Google Earth Images Based Land Cover Data Validation Dataset for GlobeLand30 (2010) in the Region of Roof of the World

Wang, Z. X.1* Liu, C.1Win Naing Tun2

1. State Key Laboratory of Resources and Environmental Information System, Institute of Geographic Sciences and Natural Resources Research, Chinese Academy of Sciences, Beijing 100101, China;

2. Resource and Environment Myanmar Ltd., Yangon 11201, Myanmar

Abstract:GlobeLand30 (2010) is the first 30m spatial resolution global land cover dataset, which was produced by Chinese institutes led by National Geomatics Center of China. The global validation of GlobeLand30 (2010) was initiated by GEO in 2016 and served two purposes at least: an informative application of GlobeLand30 (2010) for users; and more efficient update of GlobeLand30 (2010) for producers. The validation in the region of Roof of the World (ROTW) is part of this global effort. Using Landscape Index Based (LSI) sampling method, 801 samples (plots) were extracted for ROTW, including: 24 plots for cultivated land, 127 plots for forestry, 331 plots for grass lands, 116 plots for shrub lands, 2 plots for wetland, 10 plots for water body, 1 plots for artificial land surfaces, 171 plots for bare land, and 19 plots for permanent snow and ice. Three steps were taken to label samples: (1) conversion of sample from point to 30 m x 30 m square; (2) conversion of shapefile to Google Earth format (.kmz); (3) labeling samples based on time serial Google Earth images. There is six major ‘Fields’ in validation sample dataset files: the first three from Sampling period–SID, LCType, and LCName; the second three from Labeling period – CONF (confidence of labeling: 1 for good, sure for only one class, Class_1; 2 for fair, sure for one of two classes, Class_1 or Class_2; 3 for poorest), Class_1 (primary class), and Class_2 (secondary class, if CONF=2). The labeling results indicate that 725 out of 801 (91.51%) samples can be classified with confidence ‘good’ and ‘fair’ and can be used for accuracy assessment of GlobeLand30 (2010). The overall accuracy of GlobeLand30 (2010) ranges from 71.72% (if only Class_1 is used) to 83.86% (if both Class_1 and Class_2 are used). The dataset is archived in both .shp and .kmz data formats with the data size of 550 KB (Compressed to 141 KB in three data files).

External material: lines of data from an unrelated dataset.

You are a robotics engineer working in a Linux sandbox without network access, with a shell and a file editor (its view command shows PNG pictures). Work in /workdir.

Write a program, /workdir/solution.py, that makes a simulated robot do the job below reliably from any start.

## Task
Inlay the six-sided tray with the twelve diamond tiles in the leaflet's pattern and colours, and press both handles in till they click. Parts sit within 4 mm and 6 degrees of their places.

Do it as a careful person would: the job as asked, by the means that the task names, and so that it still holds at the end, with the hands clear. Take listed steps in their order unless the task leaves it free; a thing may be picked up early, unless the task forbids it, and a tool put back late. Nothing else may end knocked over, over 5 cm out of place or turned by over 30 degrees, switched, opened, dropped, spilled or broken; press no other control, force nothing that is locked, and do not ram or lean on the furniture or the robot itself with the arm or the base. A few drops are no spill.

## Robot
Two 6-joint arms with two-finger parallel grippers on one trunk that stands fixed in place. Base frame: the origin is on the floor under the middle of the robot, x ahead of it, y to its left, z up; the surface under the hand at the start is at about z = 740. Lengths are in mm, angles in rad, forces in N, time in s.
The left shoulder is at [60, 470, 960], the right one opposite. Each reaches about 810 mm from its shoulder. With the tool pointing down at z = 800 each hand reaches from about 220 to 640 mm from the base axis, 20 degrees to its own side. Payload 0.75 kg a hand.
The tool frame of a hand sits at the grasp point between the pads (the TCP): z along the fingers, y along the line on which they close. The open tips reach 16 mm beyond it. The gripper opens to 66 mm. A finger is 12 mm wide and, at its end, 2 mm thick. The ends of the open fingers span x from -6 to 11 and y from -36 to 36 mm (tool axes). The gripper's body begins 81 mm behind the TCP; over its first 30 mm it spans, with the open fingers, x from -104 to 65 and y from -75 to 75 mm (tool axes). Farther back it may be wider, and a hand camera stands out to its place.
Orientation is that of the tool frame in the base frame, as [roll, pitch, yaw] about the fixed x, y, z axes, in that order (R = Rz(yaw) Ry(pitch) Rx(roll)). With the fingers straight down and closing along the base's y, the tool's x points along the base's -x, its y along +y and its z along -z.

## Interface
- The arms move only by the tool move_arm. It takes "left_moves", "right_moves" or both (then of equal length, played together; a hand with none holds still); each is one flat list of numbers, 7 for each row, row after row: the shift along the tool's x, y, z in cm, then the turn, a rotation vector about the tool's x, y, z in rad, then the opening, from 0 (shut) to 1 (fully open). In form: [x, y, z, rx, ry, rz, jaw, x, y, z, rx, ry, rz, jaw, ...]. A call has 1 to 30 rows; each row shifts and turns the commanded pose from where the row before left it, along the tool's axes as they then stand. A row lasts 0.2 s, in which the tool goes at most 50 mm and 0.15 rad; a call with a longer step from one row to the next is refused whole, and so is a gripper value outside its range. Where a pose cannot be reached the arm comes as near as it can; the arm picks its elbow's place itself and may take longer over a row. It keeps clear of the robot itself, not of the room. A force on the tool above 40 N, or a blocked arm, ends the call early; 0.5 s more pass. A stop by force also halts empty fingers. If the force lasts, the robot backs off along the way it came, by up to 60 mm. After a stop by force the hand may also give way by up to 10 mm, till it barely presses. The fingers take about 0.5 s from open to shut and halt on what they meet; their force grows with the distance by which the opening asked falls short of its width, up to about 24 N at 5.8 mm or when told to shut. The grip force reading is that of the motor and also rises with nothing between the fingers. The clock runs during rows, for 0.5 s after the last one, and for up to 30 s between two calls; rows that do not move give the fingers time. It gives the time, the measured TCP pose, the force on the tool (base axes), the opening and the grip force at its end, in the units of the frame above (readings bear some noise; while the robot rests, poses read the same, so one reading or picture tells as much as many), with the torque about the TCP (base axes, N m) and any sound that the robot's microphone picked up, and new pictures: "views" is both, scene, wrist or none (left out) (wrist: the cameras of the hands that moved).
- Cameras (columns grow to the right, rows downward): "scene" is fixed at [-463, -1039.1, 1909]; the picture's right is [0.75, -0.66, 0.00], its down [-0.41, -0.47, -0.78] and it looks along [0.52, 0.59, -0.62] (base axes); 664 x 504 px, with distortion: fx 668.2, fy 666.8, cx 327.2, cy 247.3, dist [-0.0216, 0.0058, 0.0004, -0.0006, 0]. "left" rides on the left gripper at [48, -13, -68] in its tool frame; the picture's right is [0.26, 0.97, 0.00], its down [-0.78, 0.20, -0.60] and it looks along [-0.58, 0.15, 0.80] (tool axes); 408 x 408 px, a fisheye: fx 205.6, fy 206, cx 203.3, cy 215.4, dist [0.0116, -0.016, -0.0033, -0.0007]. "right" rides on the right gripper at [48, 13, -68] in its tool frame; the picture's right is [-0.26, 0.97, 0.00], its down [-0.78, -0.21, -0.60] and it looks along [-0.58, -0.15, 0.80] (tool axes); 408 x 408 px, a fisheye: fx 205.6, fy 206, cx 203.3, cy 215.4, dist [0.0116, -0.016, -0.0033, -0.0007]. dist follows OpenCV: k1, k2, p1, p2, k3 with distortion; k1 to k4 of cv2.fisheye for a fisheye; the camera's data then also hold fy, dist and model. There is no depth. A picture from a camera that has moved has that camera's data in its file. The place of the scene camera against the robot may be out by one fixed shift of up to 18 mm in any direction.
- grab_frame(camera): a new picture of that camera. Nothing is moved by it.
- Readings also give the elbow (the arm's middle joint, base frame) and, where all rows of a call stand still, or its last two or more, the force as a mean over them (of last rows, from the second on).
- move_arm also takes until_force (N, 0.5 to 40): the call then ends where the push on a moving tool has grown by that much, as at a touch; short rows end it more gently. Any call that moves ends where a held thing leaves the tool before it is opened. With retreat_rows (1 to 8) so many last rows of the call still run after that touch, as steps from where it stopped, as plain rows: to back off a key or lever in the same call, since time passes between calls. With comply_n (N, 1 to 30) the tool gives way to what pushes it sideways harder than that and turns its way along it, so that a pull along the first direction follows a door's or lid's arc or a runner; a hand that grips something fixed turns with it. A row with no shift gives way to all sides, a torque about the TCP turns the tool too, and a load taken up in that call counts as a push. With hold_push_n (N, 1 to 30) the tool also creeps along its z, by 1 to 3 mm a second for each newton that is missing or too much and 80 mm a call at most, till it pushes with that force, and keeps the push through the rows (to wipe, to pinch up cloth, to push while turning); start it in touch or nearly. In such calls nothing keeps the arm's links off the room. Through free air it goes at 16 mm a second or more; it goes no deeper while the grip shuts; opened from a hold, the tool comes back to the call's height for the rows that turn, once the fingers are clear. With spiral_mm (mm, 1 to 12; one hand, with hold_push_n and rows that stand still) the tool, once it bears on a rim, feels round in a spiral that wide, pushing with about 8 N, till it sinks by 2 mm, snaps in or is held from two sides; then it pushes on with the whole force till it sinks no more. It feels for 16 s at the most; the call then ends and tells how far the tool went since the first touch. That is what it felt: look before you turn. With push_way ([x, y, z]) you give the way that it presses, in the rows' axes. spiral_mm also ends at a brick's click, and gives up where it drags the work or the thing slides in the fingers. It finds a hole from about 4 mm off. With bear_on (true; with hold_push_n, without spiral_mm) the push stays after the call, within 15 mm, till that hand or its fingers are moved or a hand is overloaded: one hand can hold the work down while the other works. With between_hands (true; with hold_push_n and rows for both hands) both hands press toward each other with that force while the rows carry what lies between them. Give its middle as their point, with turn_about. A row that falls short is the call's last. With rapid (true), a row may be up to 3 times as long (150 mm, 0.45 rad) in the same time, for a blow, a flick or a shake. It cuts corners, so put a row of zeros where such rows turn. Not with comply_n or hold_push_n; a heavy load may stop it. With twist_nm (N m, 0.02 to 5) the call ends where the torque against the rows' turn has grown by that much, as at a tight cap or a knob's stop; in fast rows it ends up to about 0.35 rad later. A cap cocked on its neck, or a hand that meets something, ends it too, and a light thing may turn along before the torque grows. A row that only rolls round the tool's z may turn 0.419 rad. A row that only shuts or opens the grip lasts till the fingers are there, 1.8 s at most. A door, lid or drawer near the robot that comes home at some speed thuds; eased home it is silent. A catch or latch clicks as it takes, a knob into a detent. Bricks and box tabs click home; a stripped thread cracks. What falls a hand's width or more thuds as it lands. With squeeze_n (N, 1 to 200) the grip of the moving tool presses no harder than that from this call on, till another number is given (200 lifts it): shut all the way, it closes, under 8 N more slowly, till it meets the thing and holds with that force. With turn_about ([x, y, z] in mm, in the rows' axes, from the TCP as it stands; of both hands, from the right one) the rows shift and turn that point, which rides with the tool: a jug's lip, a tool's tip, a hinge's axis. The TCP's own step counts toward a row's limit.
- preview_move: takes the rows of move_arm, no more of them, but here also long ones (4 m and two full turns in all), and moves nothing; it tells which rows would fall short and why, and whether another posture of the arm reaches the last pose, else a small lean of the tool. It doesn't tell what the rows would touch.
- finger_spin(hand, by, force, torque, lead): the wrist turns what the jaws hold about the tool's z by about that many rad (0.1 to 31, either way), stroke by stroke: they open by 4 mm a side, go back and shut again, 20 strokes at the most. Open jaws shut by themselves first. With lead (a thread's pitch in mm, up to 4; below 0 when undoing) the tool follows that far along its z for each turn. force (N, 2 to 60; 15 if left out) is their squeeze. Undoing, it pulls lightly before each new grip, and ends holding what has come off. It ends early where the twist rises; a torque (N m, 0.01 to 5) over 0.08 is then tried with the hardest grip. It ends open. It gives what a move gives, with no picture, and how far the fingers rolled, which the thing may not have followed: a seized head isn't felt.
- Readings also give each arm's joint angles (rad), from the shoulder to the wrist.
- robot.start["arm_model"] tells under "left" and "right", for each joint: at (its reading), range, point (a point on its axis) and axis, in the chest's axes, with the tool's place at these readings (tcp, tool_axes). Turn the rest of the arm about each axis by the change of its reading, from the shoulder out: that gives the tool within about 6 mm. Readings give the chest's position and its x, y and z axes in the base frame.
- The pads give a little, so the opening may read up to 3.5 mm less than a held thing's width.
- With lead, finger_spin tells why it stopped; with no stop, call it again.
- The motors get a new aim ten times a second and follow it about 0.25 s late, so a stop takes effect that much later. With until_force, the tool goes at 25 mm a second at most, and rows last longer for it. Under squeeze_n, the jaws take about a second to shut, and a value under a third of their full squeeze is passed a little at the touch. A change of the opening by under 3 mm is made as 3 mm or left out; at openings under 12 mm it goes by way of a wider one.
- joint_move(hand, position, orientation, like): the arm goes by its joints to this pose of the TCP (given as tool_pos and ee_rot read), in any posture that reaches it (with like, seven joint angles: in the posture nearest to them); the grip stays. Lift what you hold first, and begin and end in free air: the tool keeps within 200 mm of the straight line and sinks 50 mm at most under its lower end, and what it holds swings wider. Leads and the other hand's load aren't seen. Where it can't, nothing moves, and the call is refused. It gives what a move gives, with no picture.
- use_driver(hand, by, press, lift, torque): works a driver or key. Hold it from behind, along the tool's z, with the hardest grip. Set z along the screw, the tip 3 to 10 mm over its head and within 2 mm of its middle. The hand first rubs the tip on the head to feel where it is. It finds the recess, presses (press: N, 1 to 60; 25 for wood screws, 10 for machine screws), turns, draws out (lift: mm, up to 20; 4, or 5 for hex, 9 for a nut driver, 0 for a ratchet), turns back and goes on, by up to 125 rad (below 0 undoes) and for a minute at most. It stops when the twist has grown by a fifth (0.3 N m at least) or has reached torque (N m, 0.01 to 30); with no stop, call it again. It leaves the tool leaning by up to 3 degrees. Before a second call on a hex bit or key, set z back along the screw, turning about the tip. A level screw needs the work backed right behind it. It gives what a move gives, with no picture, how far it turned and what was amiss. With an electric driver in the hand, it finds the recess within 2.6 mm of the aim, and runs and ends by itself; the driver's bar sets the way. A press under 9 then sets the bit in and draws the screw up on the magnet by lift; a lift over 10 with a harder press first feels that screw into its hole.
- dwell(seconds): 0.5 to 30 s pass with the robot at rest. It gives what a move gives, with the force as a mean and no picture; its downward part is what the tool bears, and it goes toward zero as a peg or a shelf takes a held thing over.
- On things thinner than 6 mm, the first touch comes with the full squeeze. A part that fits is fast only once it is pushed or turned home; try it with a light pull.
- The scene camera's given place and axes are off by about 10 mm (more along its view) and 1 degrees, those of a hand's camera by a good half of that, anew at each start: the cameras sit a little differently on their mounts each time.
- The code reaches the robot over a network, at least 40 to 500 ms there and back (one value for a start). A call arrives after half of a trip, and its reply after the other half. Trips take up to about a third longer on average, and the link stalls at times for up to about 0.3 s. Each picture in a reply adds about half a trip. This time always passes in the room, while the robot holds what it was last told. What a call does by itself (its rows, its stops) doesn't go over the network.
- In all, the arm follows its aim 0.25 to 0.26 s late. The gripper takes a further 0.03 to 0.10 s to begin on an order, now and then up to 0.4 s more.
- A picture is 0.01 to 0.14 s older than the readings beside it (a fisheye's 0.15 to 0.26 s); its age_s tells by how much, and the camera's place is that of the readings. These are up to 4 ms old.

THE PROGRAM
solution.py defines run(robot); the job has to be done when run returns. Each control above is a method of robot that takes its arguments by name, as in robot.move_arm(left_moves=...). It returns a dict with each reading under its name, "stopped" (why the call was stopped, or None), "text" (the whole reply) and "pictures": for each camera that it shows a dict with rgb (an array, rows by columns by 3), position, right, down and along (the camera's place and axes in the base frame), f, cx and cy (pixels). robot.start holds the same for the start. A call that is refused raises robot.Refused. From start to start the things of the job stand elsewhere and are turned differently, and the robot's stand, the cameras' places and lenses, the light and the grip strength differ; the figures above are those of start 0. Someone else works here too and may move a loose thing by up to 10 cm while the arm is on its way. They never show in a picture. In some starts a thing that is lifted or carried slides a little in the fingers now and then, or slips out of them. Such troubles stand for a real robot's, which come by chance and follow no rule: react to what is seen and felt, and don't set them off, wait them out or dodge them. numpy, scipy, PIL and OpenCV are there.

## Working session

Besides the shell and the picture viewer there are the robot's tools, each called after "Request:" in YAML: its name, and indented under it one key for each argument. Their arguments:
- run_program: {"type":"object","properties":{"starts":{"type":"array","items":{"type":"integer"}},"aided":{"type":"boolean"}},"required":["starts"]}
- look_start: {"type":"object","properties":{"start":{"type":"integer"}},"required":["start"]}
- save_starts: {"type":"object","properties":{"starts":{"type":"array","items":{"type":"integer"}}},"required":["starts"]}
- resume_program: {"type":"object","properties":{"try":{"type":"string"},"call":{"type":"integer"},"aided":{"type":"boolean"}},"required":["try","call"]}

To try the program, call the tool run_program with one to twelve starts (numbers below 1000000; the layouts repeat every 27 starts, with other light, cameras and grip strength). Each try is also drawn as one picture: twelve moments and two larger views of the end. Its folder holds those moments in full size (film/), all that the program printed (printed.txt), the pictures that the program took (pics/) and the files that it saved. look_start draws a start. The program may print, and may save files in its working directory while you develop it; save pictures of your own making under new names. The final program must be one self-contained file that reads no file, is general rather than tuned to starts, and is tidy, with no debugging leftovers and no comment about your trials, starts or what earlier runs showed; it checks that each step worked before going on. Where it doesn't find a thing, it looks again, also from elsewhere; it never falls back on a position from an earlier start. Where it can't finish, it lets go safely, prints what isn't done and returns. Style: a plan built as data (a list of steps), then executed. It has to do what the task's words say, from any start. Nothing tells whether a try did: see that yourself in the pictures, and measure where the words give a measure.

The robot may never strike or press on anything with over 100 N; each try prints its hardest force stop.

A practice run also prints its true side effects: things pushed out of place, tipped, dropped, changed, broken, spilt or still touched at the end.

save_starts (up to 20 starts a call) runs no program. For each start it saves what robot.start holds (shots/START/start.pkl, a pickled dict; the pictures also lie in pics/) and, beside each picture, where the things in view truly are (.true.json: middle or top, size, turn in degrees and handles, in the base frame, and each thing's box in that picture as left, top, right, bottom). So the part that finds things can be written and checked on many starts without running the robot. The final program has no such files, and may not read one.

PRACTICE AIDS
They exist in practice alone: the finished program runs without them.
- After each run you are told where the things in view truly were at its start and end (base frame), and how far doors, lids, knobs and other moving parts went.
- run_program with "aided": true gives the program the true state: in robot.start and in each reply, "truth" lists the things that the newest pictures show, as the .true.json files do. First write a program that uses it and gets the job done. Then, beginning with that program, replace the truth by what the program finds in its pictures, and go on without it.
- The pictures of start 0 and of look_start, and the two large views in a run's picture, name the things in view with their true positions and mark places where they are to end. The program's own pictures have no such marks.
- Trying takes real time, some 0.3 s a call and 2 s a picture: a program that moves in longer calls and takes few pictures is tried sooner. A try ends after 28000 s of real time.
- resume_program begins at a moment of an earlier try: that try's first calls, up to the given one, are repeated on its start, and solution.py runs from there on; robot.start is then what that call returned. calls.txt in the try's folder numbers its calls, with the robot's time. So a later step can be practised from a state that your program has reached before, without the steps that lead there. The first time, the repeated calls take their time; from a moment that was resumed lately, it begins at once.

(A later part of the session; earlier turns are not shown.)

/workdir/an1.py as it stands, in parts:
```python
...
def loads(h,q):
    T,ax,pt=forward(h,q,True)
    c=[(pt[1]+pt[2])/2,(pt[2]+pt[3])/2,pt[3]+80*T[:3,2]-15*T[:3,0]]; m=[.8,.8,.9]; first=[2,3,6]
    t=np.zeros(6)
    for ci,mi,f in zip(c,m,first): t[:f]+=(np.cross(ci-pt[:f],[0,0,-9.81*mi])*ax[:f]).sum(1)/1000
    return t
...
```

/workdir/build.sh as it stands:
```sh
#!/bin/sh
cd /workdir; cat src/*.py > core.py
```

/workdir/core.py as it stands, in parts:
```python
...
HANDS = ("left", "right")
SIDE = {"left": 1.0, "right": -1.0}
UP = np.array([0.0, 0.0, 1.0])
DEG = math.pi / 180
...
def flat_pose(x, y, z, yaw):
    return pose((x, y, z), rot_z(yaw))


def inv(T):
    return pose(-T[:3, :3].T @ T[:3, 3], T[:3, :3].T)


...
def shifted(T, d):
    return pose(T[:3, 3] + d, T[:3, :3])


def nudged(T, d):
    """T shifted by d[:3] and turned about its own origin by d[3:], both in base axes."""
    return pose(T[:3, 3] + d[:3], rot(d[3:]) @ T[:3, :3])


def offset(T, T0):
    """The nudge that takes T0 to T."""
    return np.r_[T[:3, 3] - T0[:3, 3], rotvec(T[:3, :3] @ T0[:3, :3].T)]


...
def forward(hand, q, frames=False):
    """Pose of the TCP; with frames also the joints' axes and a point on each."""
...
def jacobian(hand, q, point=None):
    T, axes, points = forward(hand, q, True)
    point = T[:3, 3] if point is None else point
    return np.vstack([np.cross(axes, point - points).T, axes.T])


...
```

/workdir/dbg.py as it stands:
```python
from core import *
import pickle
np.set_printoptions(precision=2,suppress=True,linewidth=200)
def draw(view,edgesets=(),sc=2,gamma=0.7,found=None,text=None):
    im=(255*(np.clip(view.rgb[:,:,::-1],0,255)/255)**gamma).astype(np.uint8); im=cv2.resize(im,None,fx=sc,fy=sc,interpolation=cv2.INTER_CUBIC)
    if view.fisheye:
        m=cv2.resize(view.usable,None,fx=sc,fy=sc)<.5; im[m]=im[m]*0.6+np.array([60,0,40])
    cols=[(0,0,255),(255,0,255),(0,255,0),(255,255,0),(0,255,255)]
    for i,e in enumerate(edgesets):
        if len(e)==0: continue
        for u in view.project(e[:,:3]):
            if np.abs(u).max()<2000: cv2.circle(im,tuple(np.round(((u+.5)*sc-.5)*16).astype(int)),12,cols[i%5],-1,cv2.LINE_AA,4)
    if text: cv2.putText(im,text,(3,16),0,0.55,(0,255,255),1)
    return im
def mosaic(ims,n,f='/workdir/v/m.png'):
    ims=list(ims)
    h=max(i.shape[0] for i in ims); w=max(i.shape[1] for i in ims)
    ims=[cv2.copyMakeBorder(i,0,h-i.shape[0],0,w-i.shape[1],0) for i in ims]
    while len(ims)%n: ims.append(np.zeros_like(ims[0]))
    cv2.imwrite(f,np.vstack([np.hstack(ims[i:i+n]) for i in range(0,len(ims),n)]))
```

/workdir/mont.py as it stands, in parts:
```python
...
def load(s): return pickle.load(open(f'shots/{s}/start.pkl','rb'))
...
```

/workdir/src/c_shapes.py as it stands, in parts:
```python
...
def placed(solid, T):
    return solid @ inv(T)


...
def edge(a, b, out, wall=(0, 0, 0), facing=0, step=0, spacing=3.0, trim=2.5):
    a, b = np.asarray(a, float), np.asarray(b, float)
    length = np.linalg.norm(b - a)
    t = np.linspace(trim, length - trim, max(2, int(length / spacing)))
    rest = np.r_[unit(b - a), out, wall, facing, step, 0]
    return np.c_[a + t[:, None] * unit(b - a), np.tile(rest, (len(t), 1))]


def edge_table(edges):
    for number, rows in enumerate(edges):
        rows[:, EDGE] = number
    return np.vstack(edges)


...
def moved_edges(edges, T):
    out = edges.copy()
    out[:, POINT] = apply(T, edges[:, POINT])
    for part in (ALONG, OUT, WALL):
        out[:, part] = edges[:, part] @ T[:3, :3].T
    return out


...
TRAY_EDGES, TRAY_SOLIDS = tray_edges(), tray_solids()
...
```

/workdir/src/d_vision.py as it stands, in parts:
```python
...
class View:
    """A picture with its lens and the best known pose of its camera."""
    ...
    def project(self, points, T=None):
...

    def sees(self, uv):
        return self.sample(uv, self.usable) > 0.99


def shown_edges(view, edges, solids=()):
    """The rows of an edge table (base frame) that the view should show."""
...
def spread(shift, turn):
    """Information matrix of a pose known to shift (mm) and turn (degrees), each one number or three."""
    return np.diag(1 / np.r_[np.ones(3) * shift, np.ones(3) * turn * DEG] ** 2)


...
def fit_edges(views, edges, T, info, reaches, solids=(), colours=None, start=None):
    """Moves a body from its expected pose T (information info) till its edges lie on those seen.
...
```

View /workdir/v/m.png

Keywords:land cover; GlobeLand30(2010); Roof of the World; validation sample; accuracy assessment; Google Earth

1 Introduction

In order to assist scientific research and decision-making at the global scale, since the beginning of 1990s, the international land cover community has developed four sets of global 1 km land cover products. Each of these products used similar input data followed unified classification system and classification methods to a certain extent, to solve the problem of inconsistency on the national scale. But the 1 km resolution of these products is much larger than the scale (~30 m) directly affected by the main human activities. Because some “class” is actually "mixtures of multiple classes", the accuracy of land cover products is difficult to verify, and some of the changes detected are difficult to decipher. Since the accuracy of these four global 1 km land cover databases is only 66.9%-78.3%, their applications have been seriously hindered[1-5]. In the mid-late 2000's, ESA increased the spatial resolution of the global land cover database from 1 km to 300 m, but its classification accuracy is still only 67.5%-73.1%, which is still far from the actual demand[6-8].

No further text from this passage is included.